I stopped at a photo she’d just posted. In it she wore the striped shirt she bought for our first date three years ago, only the stripes were distorted to a hypnotizing array of curves. It’s what she had on underneath that sweatshirt. The thinness of it made me think she had nothing. I closed my eyes to quash the dizziness and looked again, focusing on the tiny, swollen lump I blamed on chips or something… a few hours ago, now naked to the world absent the thickness of the hoodie she warmed me with in her embrace. The caption read:
“My baby girl, aww”
What drew me to coats? I don’t know. Maybe I wanted something more secure than a jacket, or hoodie. Maybe I wanted there to exist some strange universe in which I wasn’t trembling… I bought one, once, and nothing changed. And dreaming doesn’t help, either. But when I draw them… I’m searching for answers, because, desperately, I need them. Things like the things that happened between me and Marie have got to happen for a reason. There’s got to be a reason why she has been the only thing on my mind for the last seven years! Seven years of my life and she has yet to disappear from it! I cannot ignore this! I refuse! It is not every day that life’s mysteries brazenly ask us to solve them. Some arrive in the form of job opportunities, some are formless, colorless masses of energy that lift us from the airless pits of rock bottom…
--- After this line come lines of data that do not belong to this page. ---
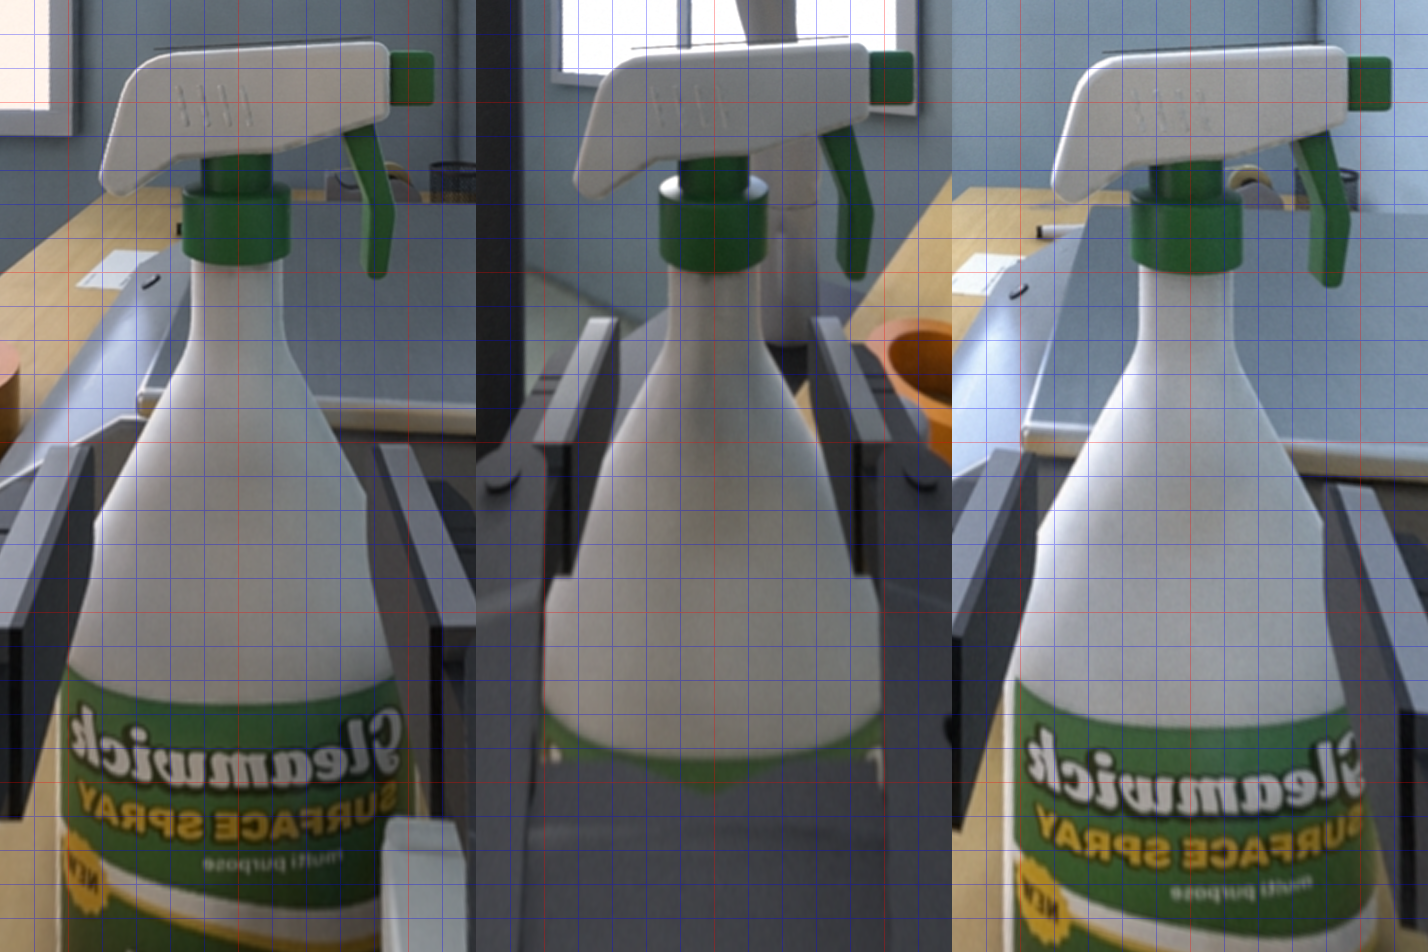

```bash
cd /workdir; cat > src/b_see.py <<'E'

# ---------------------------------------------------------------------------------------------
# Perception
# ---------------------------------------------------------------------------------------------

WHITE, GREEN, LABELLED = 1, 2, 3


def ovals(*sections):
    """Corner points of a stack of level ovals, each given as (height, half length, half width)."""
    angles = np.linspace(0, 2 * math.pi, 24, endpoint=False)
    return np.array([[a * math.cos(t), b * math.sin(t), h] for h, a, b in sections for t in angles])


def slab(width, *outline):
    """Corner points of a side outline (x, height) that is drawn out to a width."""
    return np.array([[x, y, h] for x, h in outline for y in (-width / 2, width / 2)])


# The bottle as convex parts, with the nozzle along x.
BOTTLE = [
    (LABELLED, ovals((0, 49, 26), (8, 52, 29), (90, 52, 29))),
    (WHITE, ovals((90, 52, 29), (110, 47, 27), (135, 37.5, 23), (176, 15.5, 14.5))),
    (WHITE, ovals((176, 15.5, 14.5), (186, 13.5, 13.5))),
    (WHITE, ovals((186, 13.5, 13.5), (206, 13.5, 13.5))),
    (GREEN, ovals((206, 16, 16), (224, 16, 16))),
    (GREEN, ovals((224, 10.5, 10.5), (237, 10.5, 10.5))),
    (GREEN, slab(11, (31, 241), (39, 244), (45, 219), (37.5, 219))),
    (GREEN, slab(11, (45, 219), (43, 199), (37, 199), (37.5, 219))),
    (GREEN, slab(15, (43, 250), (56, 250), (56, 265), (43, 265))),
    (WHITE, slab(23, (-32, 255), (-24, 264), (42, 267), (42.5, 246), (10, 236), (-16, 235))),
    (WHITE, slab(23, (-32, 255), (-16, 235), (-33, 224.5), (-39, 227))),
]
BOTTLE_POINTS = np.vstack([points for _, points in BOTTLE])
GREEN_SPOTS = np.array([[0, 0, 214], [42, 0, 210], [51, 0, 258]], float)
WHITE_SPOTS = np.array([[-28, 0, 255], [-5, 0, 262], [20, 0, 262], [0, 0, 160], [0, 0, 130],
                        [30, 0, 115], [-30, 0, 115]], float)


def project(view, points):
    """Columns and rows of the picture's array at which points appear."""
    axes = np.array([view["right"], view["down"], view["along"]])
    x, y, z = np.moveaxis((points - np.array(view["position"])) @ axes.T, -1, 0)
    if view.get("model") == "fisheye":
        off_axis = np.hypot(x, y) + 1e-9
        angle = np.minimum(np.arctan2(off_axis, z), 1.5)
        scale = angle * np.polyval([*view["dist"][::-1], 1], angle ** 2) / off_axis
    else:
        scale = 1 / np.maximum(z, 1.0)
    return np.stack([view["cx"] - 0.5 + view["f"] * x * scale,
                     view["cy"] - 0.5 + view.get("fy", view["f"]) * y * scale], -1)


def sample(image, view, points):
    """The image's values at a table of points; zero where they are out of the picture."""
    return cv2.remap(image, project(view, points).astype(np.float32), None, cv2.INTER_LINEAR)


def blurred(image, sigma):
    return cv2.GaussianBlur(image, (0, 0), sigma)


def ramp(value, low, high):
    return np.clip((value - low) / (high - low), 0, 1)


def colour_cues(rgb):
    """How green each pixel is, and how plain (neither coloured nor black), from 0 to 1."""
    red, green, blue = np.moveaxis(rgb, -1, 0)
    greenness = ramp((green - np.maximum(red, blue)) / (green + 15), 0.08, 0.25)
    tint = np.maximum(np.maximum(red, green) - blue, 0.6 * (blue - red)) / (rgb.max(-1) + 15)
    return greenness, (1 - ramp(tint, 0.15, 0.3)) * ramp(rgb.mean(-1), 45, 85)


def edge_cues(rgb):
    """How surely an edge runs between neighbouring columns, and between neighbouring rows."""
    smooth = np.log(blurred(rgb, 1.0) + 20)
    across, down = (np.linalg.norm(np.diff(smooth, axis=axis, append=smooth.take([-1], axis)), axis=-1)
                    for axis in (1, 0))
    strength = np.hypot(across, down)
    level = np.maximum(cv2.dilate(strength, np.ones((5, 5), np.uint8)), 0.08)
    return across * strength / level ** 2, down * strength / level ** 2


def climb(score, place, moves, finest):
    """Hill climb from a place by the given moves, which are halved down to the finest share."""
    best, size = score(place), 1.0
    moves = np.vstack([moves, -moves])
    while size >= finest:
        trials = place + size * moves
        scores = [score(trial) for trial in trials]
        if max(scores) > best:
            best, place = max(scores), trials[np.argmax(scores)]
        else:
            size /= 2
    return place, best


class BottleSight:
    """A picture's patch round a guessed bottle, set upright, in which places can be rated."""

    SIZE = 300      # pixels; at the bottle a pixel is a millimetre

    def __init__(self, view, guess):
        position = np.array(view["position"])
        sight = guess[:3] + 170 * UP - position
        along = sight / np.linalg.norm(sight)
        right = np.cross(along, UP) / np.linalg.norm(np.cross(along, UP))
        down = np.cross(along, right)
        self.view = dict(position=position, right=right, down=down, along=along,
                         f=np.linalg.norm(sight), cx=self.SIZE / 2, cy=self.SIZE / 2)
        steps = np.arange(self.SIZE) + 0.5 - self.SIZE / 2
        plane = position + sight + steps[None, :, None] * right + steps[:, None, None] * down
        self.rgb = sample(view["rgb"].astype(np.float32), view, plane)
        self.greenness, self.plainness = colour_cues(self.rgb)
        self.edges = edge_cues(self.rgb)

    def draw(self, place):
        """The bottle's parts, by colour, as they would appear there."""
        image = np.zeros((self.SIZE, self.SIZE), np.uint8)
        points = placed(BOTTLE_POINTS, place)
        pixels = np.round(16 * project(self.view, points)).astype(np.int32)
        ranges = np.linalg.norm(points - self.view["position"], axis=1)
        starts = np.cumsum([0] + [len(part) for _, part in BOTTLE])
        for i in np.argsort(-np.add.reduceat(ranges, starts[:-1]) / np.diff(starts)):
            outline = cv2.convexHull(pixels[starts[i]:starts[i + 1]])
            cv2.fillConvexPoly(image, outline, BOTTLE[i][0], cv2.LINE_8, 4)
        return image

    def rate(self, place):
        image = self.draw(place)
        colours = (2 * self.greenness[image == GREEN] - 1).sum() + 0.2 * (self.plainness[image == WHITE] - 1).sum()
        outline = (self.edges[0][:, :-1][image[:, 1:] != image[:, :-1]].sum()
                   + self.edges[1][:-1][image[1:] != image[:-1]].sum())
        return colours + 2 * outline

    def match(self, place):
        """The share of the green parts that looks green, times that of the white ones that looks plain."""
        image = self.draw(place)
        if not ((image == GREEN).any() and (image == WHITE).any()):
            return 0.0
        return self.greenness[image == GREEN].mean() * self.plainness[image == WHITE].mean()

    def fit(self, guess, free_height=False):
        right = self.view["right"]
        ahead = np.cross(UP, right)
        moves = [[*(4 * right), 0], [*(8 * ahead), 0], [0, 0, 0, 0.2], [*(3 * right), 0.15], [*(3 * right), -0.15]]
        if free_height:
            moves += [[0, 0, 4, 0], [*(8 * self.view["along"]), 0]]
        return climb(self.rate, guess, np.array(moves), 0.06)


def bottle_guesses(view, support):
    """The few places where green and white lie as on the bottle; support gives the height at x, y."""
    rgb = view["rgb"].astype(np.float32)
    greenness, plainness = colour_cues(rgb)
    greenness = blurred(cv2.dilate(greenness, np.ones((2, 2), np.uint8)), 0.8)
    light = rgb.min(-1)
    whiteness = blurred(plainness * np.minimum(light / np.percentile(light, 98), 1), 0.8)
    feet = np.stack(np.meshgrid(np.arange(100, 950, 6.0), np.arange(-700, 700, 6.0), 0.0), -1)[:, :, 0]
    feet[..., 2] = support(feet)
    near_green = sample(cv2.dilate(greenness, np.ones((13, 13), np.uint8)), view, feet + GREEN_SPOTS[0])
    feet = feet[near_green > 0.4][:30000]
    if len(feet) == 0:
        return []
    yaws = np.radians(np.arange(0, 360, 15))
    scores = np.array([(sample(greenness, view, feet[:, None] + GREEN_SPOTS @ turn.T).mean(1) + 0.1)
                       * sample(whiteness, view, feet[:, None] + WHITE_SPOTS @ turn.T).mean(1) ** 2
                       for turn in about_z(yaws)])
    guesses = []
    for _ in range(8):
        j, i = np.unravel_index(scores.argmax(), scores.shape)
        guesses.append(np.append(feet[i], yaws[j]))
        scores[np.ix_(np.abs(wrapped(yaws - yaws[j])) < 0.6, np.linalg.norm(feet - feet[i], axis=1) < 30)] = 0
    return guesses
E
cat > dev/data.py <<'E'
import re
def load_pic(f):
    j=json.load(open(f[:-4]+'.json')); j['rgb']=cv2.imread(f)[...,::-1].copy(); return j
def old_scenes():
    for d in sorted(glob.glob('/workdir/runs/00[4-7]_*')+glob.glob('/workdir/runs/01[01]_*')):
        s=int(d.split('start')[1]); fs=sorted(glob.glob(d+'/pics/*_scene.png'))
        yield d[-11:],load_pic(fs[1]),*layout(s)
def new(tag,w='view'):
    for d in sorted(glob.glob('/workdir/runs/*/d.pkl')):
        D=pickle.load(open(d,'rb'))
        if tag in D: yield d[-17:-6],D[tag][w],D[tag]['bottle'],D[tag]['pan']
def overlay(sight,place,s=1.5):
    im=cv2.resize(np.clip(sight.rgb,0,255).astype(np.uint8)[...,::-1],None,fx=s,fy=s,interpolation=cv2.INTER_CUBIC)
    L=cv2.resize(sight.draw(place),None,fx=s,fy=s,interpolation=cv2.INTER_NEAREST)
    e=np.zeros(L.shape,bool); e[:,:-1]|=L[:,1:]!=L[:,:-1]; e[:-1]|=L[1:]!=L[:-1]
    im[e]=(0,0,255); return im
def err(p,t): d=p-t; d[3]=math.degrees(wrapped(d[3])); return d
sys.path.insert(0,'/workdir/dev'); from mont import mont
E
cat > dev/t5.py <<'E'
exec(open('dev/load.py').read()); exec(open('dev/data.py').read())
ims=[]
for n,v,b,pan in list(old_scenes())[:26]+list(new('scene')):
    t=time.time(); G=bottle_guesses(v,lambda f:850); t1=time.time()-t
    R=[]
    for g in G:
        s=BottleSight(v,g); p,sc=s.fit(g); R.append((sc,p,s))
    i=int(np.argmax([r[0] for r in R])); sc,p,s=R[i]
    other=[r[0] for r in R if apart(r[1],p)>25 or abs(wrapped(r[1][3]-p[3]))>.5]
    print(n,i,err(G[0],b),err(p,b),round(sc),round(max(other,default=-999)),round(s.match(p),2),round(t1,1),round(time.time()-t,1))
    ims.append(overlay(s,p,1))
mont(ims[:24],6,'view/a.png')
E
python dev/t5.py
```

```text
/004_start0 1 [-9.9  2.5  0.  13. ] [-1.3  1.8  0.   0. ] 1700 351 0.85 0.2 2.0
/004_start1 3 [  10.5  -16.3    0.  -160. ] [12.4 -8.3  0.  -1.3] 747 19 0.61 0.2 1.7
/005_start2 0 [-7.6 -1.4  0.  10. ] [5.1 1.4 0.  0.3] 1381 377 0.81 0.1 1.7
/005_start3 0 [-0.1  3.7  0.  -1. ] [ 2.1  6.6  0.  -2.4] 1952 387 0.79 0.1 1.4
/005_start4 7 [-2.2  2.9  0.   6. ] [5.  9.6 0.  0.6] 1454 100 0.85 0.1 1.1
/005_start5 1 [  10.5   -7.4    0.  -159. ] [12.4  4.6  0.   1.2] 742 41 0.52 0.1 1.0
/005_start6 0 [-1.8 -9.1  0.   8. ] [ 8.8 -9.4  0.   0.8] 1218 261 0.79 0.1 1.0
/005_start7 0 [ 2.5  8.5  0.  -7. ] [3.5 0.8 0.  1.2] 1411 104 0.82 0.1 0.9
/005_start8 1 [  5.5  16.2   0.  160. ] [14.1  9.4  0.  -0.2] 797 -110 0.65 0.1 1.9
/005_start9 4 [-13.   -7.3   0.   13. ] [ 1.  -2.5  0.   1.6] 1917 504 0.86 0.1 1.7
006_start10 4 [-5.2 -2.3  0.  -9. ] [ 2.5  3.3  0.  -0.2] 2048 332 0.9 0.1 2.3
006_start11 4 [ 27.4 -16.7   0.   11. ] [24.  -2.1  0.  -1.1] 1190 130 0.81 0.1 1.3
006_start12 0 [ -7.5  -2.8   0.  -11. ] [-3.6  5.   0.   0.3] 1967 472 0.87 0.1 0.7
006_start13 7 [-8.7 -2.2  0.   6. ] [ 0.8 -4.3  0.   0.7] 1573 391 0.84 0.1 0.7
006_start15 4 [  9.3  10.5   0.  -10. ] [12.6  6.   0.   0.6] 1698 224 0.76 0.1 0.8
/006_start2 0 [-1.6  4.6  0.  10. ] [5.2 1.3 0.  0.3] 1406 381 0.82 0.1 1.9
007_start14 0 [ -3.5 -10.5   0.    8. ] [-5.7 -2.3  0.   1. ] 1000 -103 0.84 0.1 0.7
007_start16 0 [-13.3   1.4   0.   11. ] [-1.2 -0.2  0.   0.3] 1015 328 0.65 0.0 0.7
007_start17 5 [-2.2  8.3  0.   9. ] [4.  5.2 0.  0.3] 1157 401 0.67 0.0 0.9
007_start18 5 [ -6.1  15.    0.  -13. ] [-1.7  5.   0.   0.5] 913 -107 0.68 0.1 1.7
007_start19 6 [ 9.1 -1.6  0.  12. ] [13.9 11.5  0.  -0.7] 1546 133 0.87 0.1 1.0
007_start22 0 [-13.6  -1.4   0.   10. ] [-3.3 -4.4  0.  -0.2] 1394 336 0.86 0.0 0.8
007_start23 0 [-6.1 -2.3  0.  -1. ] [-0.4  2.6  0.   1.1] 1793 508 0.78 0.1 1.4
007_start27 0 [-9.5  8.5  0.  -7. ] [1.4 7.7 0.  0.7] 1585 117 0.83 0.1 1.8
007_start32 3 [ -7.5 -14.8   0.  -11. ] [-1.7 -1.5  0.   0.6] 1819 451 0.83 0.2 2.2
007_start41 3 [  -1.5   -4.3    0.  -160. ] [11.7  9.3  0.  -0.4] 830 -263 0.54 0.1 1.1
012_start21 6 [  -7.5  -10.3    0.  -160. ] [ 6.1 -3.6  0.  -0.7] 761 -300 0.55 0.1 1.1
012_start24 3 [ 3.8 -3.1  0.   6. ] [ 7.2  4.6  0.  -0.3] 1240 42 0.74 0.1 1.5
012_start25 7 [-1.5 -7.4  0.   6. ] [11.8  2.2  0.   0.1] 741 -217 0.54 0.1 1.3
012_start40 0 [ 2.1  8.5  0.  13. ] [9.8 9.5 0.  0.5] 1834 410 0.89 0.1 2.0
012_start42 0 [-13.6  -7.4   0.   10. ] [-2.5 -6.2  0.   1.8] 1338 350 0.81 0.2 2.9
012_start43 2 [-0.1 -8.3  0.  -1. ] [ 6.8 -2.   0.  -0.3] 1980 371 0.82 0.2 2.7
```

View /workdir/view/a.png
But mine…mine has taken the form of the most mysterious thing that life has to offer: the human being. Marie cannot be tamed. Marie is free from the perils of the mind. She is a being that spits in the face of the complexities of life, not aware that life has complexities. Her energy awakens abilities that power-seekers and intellectuals have struggled to awaken for centuries.
It is her carefree nature I’m addicted to, the effortlessness at which she bends life, and the wind that she disturbs with every step I take. That wind, I swear, seems to be the same wind that breathes life into my coats.